Of course make sure the prompt is unique such that it's not in the data and it's not doing any sort of "pattern matching".

So like all science we prove it via probability. Observations match with theory to a statistical degree.




Pardon my ignorance -- assuming that range and codomain are approximately equivalent in this context, how do you specify a prompt with a large codomain? Is there a canonical example of a prompt with a large codomain?

It seems to me that, in natural language, the size of the codomain is related to the specificity of the prompt. For instance, if the prompt is "We are going to ..." then the codomain is enormous. But if the prompt is "2 times 2 is..." the codomain is, mathematically, {4, four}, some series of 4 symbols, eg IIII, or some other representation of the concept of "4" (ie different base or language representations: 0x04, 0b100, quatro, etc).

But if this is the case, a broad codomain is approximately synonymous with "no correct answer" or "result is widely interpretable". Which implies that the larger the codomain the easier it is to claim an answer "correct" in context of the prompt.

How do you reconcile loose interpretability with statistical rigor?


You'll have to drop a bit of rigor here.

I ask the question, what is 2 * 2, which is an obviously loaded question that's pattern matched to death.

The LLM can answer "4" or "The answer is 4" of "looks like the answer is 4"

All valid answers but all the same. We count all 3 of those answers as just 4 out of the set of numbers. But we have to use our own language faculties to cut through the noise of the language itself.

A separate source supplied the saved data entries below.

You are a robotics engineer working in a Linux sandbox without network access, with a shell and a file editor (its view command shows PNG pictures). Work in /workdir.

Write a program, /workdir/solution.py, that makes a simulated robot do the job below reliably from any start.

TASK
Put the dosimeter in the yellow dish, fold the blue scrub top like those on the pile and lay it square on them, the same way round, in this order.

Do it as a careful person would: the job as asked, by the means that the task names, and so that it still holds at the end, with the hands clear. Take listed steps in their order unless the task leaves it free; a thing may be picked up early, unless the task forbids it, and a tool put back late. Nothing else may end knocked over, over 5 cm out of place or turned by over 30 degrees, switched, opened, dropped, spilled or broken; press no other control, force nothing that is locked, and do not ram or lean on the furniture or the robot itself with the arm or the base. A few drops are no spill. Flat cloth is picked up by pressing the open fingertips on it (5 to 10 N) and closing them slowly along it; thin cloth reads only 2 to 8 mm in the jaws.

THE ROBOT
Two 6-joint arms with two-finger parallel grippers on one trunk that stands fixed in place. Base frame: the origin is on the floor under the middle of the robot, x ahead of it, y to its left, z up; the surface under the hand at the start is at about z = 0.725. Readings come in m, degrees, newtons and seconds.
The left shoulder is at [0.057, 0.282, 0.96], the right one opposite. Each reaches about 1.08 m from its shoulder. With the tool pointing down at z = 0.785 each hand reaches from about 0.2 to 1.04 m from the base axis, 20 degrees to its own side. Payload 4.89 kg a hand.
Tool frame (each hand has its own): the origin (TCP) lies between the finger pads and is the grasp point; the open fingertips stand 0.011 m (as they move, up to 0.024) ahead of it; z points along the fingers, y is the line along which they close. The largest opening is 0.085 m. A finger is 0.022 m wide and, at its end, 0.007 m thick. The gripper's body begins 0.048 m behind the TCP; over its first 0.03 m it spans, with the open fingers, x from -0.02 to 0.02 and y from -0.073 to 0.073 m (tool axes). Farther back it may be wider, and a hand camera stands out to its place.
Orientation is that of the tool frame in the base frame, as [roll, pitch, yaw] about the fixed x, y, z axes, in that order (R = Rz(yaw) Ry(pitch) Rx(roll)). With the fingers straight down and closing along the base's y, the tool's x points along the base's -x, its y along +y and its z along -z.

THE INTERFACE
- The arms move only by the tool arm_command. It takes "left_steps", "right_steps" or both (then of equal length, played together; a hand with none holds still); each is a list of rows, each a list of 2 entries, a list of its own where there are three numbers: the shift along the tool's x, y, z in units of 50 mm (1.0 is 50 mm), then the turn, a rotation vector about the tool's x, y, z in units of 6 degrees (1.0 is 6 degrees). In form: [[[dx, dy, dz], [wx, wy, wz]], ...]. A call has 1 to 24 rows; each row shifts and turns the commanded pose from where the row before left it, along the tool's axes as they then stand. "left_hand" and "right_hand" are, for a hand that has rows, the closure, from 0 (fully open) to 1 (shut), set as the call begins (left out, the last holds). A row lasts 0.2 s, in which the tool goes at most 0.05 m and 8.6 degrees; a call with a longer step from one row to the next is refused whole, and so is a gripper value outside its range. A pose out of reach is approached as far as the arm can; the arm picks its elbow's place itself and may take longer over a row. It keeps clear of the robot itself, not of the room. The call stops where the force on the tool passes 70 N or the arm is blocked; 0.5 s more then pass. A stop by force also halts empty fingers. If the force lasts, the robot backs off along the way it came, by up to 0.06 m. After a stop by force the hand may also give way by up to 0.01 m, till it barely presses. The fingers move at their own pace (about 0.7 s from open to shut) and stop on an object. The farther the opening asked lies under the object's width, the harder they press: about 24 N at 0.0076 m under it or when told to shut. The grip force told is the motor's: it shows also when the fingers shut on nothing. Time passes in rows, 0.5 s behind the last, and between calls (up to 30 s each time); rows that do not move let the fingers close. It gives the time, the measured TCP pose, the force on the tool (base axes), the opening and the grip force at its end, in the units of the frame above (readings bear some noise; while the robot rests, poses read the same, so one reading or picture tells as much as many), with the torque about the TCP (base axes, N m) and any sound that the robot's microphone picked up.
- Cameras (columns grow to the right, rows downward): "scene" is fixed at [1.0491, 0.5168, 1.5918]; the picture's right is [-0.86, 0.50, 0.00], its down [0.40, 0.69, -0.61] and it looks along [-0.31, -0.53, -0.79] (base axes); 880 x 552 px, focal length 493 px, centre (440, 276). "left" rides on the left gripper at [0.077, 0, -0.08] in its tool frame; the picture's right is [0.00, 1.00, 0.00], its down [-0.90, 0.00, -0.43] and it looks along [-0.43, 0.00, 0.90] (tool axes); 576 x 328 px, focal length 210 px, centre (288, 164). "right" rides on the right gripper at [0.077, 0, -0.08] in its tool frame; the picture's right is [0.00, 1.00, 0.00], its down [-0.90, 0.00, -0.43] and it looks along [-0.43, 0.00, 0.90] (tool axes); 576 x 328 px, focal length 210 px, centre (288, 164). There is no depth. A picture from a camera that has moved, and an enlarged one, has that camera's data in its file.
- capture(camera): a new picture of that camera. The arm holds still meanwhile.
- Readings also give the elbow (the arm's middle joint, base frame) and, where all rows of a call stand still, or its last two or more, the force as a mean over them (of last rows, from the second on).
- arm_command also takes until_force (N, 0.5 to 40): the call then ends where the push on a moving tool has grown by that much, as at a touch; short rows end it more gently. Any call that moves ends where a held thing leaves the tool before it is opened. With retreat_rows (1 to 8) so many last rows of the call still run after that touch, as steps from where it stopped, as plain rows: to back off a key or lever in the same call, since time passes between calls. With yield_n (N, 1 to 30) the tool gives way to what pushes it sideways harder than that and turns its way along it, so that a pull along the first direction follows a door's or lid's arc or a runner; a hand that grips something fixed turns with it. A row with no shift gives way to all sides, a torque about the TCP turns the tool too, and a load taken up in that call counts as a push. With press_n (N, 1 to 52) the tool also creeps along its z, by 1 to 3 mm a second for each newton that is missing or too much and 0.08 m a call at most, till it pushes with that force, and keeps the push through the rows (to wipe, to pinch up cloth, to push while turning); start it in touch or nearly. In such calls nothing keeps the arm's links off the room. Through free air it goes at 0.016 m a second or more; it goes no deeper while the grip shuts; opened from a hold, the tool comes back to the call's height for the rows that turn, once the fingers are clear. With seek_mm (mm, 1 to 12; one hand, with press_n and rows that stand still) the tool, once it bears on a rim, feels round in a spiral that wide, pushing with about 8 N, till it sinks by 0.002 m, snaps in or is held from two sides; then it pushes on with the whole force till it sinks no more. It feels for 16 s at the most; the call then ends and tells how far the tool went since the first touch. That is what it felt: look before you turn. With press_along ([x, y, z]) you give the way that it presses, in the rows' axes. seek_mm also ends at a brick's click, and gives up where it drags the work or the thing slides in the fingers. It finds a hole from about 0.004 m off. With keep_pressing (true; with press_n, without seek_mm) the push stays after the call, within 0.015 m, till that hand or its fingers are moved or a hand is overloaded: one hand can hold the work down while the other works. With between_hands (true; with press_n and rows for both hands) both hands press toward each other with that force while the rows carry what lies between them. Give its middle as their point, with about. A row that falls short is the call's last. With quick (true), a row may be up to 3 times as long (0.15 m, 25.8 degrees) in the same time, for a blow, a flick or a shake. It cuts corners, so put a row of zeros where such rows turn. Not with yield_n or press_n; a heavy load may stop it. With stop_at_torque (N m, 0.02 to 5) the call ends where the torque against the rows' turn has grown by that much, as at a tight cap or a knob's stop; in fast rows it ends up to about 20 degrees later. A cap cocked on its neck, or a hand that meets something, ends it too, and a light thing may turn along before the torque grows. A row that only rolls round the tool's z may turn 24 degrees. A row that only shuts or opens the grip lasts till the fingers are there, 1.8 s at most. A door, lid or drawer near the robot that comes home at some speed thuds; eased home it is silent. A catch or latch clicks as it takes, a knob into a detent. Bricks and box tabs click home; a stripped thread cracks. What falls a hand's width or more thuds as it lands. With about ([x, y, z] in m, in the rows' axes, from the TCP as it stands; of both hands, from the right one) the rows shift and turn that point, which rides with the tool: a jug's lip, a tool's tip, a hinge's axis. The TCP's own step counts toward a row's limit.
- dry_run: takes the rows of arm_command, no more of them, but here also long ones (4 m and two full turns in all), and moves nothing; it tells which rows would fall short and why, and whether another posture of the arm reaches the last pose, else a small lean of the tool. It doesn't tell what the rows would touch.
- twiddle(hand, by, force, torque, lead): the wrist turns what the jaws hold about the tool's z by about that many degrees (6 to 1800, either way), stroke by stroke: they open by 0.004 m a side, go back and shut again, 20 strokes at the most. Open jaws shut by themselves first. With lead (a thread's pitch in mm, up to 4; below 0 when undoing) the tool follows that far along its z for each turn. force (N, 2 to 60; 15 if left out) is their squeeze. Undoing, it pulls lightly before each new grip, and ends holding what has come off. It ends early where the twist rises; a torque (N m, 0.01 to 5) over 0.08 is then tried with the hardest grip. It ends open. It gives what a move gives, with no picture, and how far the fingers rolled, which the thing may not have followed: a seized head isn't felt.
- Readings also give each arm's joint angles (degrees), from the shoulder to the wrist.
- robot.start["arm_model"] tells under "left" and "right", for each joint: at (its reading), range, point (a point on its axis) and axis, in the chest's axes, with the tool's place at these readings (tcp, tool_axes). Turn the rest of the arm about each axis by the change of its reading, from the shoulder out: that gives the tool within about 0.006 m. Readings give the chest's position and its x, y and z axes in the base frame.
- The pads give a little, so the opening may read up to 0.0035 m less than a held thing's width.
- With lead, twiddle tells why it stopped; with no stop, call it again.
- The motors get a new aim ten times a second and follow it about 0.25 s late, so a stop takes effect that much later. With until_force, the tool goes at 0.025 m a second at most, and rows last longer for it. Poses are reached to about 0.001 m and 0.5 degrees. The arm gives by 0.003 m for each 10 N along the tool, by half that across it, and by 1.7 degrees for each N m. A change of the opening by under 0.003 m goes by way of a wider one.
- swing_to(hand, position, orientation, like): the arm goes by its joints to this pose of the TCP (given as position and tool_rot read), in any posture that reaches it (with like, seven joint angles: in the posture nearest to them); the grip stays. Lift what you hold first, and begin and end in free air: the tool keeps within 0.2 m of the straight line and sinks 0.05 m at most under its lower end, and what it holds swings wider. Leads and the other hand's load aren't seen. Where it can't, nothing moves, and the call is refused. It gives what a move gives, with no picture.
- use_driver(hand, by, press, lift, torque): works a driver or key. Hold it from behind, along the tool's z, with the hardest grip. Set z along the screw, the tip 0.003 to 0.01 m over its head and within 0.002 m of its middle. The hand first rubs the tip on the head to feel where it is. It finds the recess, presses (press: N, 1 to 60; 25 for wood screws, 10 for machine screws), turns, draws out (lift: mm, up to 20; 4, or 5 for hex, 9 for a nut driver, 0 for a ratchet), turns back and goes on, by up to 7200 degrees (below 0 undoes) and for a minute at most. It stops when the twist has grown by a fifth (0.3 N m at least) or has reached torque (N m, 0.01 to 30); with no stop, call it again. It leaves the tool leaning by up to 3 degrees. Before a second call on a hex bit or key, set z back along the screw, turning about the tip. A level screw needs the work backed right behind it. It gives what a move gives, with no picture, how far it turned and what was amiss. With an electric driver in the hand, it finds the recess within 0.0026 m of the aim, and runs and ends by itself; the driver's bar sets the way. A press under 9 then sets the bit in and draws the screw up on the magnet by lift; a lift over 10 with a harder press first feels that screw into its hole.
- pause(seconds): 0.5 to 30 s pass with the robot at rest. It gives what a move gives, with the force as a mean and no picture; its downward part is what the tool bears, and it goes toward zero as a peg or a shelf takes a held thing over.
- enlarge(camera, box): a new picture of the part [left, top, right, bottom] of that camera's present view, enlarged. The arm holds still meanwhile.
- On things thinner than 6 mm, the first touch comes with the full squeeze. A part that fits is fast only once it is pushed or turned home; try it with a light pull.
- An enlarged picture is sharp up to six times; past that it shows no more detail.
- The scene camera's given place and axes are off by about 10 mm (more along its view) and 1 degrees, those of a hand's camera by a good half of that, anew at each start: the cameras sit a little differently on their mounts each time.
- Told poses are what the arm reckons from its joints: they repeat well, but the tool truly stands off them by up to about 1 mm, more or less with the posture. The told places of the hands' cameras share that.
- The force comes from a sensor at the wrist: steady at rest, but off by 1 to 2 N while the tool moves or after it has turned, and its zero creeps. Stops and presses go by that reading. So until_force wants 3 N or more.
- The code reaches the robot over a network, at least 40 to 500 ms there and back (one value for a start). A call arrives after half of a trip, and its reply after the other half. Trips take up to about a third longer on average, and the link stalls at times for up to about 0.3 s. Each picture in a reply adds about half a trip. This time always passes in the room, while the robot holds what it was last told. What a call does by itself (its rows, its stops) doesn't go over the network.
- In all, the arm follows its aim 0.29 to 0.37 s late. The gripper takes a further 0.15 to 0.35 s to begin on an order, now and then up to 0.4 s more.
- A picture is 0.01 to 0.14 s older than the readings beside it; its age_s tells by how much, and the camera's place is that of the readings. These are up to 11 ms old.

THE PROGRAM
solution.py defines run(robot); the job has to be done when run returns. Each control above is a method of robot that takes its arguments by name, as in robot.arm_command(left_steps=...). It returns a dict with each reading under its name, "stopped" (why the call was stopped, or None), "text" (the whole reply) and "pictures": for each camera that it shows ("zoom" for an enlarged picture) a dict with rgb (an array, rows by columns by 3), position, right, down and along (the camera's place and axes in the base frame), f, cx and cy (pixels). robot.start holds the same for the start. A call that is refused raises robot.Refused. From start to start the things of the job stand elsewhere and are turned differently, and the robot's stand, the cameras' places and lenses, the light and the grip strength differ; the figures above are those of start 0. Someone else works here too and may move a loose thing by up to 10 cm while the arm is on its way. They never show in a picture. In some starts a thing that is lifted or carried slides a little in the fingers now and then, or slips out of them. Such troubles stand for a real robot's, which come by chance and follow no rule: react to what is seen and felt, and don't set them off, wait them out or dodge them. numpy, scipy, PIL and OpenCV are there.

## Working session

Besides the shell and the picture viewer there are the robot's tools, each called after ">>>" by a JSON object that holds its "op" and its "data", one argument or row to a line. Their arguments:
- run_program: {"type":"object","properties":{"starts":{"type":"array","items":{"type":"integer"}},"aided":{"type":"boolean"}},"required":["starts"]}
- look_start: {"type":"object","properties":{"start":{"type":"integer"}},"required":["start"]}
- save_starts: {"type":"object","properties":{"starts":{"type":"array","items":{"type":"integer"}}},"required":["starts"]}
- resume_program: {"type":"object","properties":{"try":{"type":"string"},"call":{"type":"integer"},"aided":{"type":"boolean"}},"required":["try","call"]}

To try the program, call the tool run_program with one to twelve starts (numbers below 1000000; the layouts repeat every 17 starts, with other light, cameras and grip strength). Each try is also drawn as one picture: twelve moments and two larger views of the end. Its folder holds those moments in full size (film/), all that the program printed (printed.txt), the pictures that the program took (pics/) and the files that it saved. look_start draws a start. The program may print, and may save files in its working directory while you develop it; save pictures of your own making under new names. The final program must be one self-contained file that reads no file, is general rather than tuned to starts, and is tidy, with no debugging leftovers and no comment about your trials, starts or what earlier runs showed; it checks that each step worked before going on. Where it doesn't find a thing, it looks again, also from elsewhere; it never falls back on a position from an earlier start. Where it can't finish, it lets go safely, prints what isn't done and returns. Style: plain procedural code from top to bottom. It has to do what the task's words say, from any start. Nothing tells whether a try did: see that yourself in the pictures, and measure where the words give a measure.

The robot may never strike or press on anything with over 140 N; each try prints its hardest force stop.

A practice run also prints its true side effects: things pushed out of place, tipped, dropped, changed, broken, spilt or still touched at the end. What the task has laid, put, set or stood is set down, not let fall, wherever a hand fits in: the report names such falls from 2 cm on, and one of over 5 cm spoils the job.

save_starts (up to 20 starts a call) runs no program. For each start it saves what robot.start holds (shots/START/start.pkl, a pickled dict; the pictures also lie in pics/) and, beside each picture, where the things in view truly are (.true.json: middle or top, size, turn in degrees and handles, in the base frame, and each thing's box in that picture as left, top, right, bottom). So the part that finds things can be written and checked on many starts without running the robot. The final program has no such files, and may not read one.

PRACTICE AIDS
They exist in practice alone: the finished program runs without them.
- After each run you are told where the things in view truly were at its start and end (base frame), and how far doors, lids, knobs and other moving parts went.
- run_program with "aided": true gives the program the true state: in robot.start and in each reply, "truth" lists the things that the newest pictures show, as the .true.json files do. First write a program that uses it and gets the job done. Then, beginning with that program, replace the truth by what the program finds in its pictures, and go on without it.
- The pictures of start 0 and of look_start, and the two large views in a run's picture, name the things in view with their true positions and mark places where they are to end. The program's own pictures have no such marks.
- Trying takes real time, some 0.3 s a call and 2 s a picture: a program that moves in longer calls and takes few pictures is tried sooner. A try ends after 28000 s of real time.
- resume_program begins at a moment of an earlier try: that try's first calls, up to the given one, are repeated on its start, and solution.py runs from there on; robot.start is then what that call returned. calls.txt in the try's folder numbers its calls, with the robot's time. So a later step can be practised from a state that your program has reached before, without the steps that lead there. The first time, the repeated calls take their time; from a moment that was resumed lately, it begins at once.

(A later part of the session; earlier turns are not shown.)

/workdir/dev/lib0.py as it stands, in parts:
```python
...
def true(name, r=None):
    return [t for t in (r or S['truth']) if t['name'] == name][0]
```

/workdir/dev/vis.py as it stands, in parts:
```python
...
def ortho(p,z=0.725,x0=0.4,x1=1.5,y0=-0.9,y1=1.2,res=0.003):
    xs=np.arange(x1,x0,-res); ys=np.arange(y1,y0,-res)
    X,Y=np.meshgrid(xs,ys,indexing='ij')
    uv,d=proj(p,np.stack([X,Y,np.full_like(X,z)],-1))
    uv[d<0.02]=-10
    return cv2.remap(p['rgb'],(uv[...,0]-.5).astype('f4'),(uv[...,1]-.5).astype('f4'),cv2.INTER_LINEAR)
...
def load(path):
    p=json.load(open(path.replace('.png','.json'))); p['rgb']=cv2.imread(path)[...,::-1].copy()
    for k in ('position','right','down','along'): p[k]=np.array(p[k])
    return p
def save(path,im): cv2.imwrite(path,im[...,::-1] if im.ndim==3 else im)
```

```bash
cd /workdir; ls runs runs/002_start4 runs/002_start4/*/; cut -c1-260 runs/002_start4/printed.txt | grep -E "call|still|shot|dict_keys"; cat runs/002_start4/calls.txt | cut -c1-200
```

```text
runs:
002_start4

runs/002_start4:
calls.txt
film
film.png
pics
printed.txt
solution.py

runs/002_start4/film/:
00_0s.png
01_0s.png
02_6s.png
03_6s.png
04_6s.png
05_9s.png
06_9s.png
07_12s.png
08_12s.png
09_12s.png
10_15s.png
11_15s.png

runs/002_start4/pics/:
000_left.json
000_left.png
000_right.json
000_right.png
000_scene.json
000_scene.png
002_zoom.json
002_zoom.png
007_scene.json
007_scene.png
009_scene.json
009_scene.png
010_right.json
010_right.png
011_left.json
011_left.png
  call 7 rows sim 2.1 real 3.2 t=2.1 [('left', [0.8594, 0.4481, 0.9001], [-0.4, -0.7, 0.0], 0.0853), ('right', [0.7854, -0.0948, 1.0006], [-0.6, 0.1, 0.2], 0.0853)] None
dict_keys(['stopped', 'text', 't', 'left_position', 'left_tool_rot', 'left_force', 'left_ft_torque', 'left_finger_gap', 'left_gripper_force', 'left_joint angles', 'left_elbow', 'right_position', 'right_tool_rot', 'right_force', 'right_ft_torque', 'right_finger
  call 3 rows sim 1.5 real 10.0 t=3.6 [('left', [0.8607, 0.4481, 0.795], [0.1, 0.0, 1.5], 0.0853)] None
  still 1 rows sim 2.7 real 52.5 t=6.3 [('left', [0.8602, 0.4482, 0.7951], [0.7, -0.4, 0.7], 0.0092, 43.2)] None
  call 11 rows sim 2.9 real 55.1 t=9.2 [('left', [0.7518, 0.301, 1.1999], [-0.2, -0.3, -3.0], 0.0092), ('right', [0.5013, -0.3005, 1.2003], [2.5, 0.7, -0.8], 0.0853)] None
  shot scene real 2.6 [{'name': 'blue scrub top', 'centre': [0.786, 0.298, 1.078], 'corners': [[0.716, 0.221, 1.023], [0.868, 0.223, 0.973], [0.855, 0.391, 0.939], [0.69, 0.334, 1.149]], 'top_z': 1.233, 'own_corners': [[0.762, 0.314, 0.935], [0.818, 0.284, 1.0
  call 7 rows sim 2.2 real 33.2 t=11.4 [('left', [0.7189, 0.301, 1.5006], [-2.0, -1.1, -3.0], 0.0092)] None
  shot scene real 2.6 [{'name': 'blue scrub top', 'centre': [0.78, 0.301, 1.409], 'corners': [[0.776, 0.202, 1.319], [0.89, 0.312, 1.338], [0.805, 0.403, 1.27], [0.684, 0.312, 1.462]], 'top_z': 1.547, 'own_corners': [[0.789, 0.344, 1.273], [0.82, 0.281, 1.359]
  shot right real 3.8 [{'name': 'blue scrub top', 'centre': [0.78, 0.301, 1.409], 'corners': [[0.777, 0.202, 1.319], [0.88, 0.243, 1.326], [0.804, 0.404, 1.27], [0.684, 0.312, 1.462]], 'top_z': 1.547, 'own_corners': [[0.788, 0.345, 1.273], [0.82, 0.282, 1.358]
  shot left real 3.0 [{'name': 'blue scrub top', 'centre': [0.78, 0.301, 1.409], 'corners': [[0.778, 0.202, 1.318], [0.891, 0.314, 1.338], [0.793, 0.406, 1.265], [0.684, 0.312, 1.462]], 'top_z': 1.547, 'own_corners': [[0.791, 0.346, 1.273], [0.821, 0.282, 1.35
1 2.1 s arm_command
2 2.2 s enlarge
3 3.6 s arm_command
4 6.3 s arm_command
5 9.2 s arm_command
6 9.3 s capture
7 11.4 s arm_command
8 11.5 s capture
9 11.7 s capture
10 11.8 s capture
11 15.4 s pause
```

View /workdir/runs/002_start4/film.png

> I ask the question, what is 2 * 2, which is an obviously loaded question that's pattern matched to death.

Yeah, that was my point. Small codomain -> easy to validate. Large codomain -> open to interpretation. You implied that to prove reasoning, pick a prompt with a large codomain and if the LLM answers with accurate precision, then viola, reasoning.

So my question was, can you give an example of a prompt with a high codomain that isn't subject to wide interpretation? It seems the wider the codomain the easier it is to say, "look! reasoning!"


Pick a prompt with a wide codomain but a single answer. That’s reasoning if it can get the answer right.


Your original claim was that an LLM can reason. And you say it can be proven by picking one of these prompts with a large codomain that has a precise answer which requires reason. If an LLM can come to a specific answer out of a huge codomain, and that answer requires reason, you claim that proves reasoning. Do I have that right?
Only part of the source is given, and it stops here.